Can we have a non-sequitir?

Until now, it has been widely accepted in law-enforcement circles that such an attack in the U.S. was less likely because of the difficulty that organizers would have in marshaling the spiritual support to keep the would-be suicide focused on the task. That analysis went out the window when the Tsarnaevs followed up the bombing of the marathon by murdering a police officer in his car—an act certain to precipitate the violent confrontation that followed.

It wasn’t a suicide attack, but let me tell you why is was a suicide attack. Because they killed a police officer.

There is also cause for concern in the president’s reluctance, soon after the Boston bombing, even to use the “t” word—terrorism—and in his vague musing on Friday about some unspecified agenda of the perpetrators, when by then there was no mystery: the agenda was jihad.

Ah, yes, that old trope about using the ‘T’ word. When did the president use it? Did he use it as an adjective or a verb. Benghazi!!

And the ‘J’ word explains everything. You can use it to identify every warning sign in the book. Lost your job? Jihad!! Flunking out of college? Jihad!! Parents abandoned you?
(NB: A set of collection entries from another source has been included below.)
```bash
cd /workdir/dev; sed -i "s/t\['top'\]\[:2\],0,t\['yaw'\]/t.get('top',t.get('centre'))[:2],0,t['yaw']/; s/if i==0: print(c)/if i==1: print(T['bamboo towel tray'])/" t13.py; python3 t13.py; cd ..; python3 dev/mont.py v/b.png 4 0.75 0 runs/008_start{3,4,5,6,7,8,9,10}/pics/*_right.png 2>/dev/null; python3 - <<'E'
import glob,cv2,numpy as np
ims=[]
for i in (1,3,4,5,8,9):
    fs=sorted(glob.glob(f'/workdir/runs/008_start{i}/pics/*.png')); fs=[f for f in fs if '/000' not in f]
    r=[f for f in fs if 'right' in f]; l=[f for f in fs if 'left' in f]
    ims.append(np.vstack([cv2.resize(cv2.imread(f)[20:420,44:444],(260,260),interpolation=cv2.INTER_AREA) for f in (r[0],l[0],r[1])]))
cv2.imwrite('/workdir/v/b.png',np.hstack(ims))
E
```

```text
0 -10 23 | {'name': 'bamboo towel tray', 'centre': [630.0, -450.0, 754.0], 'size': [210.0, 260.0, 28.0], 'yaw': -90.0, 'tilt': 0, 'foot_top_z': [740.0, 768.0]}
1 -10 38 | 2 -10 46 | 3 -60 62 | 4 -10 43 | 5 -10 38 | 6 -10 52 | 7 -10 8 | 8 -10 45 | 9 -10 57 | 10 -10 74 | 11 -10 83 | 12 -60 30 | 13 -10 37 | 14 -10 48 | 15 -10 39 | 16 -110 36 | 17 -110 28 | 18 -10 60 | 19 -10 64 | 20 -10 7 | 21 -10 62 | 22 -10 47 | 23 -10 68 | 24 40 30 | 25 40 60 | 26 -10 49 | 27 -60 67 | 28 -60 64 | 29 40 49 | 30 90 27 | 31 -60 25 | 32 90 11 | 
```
Jihad!! It’s not comforting to know that this man was once in a position of responsibility for our safety.

Mukasey finishes with a quick history of the Muslim Brotherhood that would make any Muslim laugh.

For five years we have heard, principally from those who wield executive power, of a claimed need to make fundamental changes in this country, to change the world’s—particularly the Muslim world’s—perception of us, to press “reset” buttons. We have heard not a word from those sources suggesting any need to understand and confront a totalitarian ideology that has existed since at least the founding of the Muslim Brotherhood in the 1920s.

The ideology has regarded the United States as its principal adversary since the late 1940s, when a Brotherhood principal, Sayid Qutb, visited this country and was aghast at what he saw as its decadence. The first World Trade Center bombing, in 1993, al Qaeda attacks on American embassies in Kenya and Tanzania in 1998, on the USS Cole in 2000, the 9/11 attacks, and those in the dozen years since—all were fueled by Islamist hatred for the U.S. and its values.

Also, too, the Muslim Brotherhood played no direct role in the first World Trade Center bombing, in 1993, al Qaeda attacks on American embassies in Kenya and Tanzania in 1998, on the USS Cole in 2000, the 9/11 attacks, and those in the dozen years since. Sayid Qutb is not synonymous with the Muslim Brotherhood and his influence on al-Qaeda leaders like Usama bin-Laden and Ayman al-Zawahiri doesn’t preclude him from being widely admired by Muslims who have no intention of harming anyone. We may not like the Muslim Brotherhood’s values and it is true that they hold anti-American views, but they are not al-Qaeda. They are not interested, as a group, in waging jihad against marathon spectators in Boston. It’s oversimplified to even consider the Muslim Brotherhood as a cohesive multinational group without considering its particular manifestations in places like Egypt and Syria where their primary role has been in opposition to the ruling government. Egypt was our close ally. Syria was not. Therefore, the history unfolded differently in each country.

This essay is just garbage. It’s an embarrassing display of simplistic fear-mongering that calls on us to abandon our values. It’s pure unadulterated Bushism, and we are trying to leave that disastrous way of understanding the world behind us.